Una semana después de que el gobierno nacional anunciara el retiro de la Policía Federal de la custodia de instituciones de la Ciudad de Buenos Aires, Mauricio Macri informó ayer que contratará seguridad privada para remplazar a esos efectivos. Lo hizo después de que los hospitales pasaran más de cuatro días funcionando con los servicios de guardia y poco más. La medida, sin embargo, no cubrirá a todos los edificios: a partir de hoy sólo tendrán un refuerzo de agentes privados los 13 nosocomios de agudos. Los 20 centros de salud paralizados por los médicos desde el viernes pasado –a pesar de que algunos no contaban con presencia federal– no están incluidos en el nuevo plan. Los funcionarios porteños anticiparon que no van a desplegar allí a ninguno de los 2000 integrantes de la Policía Metropolitana. 

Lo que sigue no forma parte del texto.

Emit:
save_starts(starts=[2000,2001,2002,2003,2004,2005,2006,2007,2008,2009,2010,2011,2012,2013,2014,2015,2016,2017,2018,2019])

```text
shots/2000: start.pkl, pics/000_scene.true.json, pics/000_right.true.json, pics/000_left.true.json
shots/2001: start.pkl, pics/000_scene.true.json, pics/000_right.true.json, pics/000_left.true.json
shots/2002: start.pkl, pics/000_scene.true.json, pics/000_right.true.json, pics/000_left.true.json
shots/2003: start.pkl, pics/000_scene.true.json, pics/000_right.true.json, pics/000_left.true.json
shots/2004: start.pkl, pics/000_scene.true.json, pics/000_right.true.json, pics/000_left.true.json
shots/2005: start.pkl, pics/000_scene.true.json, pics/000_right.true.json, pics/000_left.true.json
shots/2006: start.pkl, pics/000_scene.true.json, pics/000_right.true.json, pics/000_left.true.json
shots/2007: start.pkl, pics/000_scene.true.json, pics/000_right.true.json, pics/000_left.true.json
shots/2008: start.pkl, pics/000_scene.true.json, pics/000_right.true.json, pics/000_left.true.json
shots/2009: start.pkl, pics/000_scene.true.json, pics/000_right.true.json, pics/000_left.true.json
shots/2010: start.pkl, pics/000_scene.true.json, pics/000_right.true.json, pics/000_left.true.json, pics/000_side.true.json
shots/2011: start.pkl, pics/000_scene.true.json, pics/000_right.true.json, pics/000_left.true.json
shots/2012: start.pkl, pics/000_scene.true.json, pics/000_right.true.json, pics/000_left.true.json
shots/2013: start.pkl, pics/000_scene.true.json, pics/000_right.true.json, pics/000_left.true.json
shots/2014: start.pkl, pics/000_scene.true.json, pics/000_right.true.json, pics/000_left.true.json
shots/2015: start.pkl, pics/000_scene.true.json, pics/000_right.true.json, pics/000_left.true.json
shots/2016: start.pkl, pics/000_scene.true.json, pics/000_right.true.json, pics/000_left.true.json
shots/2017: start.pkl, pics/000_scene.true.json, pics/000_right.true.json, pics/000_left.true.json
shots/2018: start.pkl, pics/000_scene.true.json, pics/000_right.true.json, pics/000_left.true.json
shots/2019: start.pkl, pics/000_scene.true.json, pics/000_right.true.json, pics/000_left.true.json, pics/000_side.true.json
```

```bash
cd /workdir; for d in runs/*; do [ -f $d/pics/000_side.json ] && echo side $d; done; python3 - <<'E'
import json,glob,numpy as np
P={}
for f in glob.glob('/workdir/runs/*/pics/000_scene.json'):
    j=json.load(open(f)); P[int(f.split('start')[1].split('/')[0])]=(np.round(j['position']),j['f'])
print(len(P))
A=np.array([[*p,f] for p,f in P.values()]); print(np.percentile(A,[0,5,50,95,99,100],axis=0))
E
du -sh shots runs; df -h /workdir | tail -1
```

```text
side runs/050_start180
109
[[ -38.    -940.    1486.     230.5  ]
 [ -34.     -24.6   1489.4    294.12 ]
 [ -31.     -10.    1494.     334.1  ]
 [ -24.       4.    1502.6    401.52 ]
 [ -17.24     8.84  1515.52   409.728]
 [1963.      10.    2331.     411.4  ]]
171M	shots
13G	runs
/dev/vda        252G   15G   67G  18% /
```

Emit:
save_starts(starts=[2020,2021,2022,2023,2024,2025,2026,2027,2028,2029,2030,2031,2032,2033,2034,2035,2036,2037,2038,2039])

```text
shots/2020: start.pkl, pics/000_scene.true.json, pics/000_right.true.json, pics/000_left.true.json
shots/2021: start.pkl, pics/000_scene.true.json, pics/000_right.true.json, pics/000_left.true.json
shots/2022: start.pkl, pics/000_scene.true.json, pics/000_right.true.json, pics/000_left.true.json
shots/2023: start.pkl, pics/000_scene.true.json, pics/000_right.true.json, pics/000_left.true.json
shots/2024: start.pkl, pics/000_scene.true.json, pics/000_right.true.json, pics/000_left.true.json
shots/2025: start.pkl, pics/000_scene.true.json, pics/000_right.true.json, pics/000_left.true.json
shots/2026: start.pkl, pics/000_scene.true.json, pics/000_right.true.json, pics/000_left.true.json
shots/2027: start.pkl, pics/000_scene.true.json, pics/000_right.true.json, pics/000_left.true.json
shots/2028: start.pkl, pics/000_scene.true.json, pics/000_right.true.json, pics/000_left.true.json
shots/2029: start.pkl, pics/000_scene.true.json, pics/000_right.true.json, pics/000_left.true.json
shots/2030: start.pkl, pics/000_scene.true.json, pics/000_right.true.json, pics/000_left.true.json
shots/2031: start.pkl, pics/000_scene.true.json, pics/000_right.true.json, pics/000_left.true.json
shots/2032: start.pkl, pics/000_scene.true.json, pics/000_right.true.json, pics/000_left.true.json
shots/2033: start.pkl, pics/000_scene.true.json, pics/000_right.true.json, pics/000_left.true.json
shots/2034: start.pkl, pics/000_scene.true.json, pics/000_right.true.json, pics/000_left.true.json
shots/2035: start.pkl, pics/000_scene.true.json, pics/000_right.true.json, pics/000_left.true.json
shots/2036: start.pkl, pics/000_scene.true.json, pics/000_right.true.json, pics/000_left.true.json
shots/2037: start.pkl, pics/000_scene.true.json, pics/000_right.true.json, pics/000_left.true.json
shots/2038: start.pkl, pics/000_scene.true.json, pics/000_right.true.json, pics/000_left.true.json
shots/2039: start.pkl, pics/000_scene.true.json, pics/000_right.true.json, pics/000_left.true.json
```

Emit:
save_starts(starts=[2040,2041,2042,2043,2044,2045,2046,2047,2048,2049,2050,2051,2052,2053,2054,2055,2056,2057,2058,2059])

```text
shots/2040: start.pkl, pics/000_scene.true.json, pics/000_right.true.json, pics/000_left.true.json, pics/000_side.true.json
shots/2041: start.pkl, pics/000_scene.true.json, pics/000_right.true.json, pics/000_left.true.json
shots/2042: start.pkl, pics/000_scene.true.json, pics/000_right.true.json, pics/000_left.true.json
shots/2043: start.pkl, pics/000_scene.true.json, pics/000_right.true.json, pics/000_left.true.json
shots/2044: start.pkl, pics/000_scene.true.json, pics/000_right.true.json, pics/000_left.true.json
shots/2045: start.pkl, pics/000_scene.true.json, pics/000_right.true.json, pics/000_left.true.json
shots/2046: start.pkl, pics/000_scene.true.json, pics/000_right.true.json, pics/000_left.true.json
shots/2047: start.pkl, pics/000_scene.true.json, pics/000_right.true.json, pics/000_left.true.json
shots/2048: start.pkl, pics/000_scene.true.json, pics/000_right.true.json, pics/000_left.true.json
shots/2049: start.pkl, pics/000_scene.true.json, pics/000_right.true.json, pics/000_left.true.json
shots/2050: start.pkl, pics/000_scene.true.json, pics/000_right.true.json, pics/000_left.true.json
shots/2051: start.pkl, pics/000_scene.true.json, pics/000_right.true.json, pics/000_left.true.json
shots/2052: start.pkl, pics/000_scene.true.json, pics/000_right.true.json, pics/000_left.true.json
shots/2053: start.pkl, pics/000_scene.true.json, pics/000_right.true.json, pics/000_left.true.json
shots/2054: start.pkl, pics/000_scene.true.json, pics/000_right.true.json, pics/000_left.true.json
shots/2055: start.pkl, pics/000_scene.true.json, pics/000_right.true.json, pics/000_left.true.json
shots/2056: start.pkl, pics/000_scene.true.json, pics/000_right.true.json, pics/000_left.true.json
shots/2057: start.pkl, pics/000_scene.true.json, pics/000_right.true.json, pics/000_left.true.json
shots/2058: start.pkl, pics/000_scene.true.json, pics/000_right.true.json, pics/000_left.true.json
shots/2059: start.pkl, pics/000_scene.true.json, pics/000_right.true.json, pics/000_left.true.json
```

“Vamos a intentar cuidar a los pacientes, médicos, enfermeras y docentes. Allí donde ellos acepten de común acuerdo, vamos a remplazar a la policía que nos retiró el gobierno nacional por seguridad privada”, prometió el jefe de gobierno porteño, quien sin embargo nada dijo de la deuda de 27 millones que mantiene con el gobierno nacional por el pago de los adicionales  por el servicio que prestaba la Policía Federal. Y los legisladores de la oposición no tardaron en reaccionar. “Macri anunció que mandará a la Metropolitana y seguridad privada a los hospitales. ¿Y si nos hubiéramos ahorrado esta semana de histeria?”, se preguntó Gabriela Cerruti (de Encuentro por la Equidad y la Democracia).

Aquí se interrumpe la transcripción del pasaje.